The correlation between the LAG3 expression and several immune cell lines. The TIMER2.0 database depicted the relationship between LAG3 expression and immune infiltration of CD8 + T cells, B cells, DCs, macrophage and NK cells

Discussion

LAG3, locating on chromosome 12 (12p13.32) and encoding a type 1 transmembrane protein, has been proved to be involved in immune regulation and clinical aggressiveness of cancer [18]. In breast cancer and lung adenocarcinoma, the high expression of LAG3 is closely related to the increase of T cell infiltration [7]. LAG3 could also directly and competitively bind with pHLA-II, to inhibiting T cell activation by affecting the combination of CD4 and pHLA-II [19]. Here, we performed a comprehensive analysis of LAG3 through multiple bioinformatics platforms to explore the functional roles of LAG3 in pan-cancer.

Based on the TCGA database, we investigated the expression of LAG3 in 33 cancers. We noticed that LAG3 was upregulated in most cancers, including BRCA, ESCA, GBM, HNSC, KIRC, LUAD, LURC, PCPG and STAD. Conversely, LAG3 was downregulated in COAD, KICH, LIHC, PRAD, READ, THCA and UCEC. Meanwhile, GEPIA2 database proved that in ACC, KIRC, COAD and OV, LAG3 expression was consistent with the pathological stage of patients. Then, Kaplan–Meier plotter showed that OV and UCEC patients with high LAG3 expression had better OS and RFS, while KIRC patients with high LAG3 expression had worse prognosis. These results suggest that the aberrantly expressed LAG3 could be a potential predictor for the prognosis of UCEC and OV cancer patients, and can assist in clinic pathological staging.

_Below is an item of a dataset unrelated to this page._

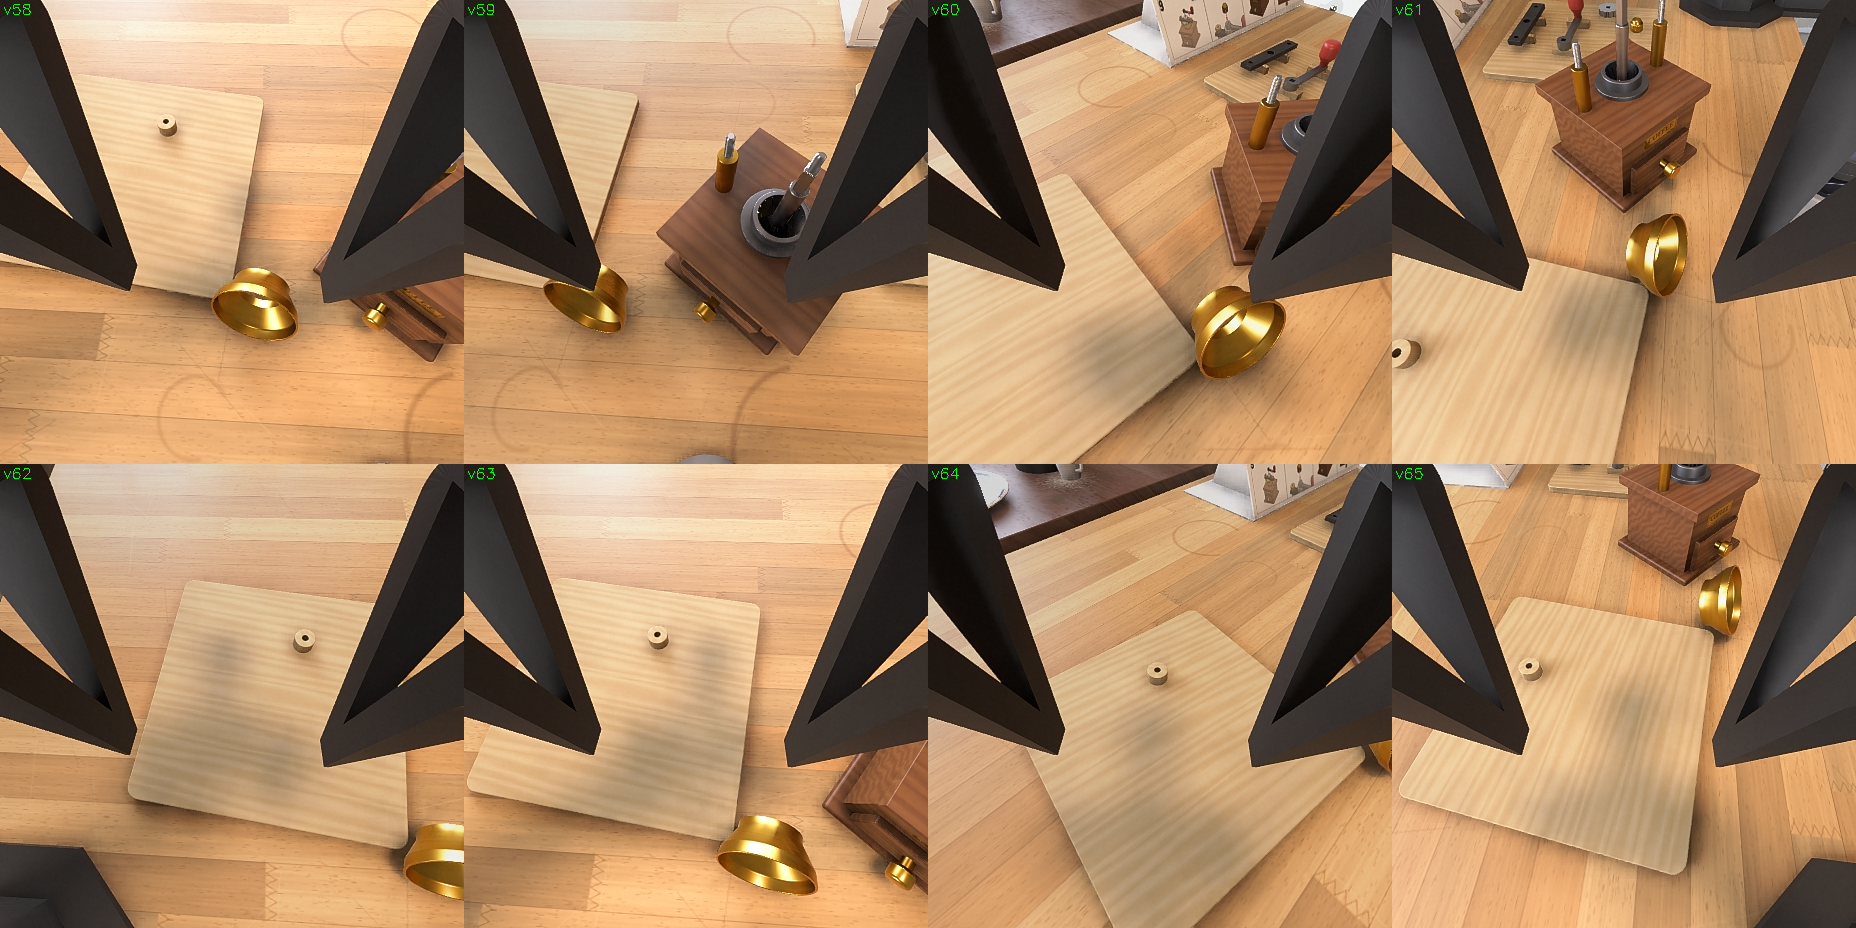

In addition, we also proved that the expression of LAG3 was significantly related with immune cell infiltration, including macrophage, CD8 + T cells, B cells, DCs, macrophage and NK cells. In earlier studies, LAG3 was a negative regulator of T cell activation and function [20]. Blocking the effect of LAG3 on human CD4 clones leads to increased production of IL-2, IL-4, IFN-γ, and TNF-α [21]. In mouse models of ovarian cancer, co-blocking LAG3 and PD-1 expressed on CD4 + and CD8 + TILs induces enhanced anti-tumor response [6]. Recent studies have shown that the combination of T cell checkpoint 41BB agonist and LAG3 antagonist could improve the anti-tumor immunity in pancreatic cancer [11]. Increased expression of LAG3 driven by IL6 led to decreased function of peripheral CD8 + T cells and reduced tumor therapeutic resistance [22]. Other studies also confirmed the regulatory roles of highly expressed LAG3 in the tumor infiltration of immune cells, including T cells, B cells, NK cells and DCs [23]. These results suggested the significant regulatory roles of LAG3 in the regulation of immune response.

Recent studies showed that high expression of LAG3 predicts a poor prognosis in patients due to its promotion of immune escape [24]. However, in SKCM, high expression of LAG3 suggests a favorable prognosis. These positive effects may be attributed to LAG3-mediated hyperactivation of immune system in SKCM [25, 26]. The discovery highlights the potential of LAG3 as a biomarker for assessing the immune system status in patients with SKCM, thereby offering valuable insights for its therapeutic management.

Conclusions

In conclusion, this is the first extensive research about the expression profiles, prognostic values, and functional significance of LAG3 in human pan-cancers. We demonstrate that LAG3 may be a novel prognostic marker for OV and UCEC. In addition, LAG3 expression could be associated with the tumor-infiltrating immune cells and might be an underlying predictive biomarker for cancer immunotherapeutic response. These results proved that LAG3 was closely related to tumor pathogenesis and immune response.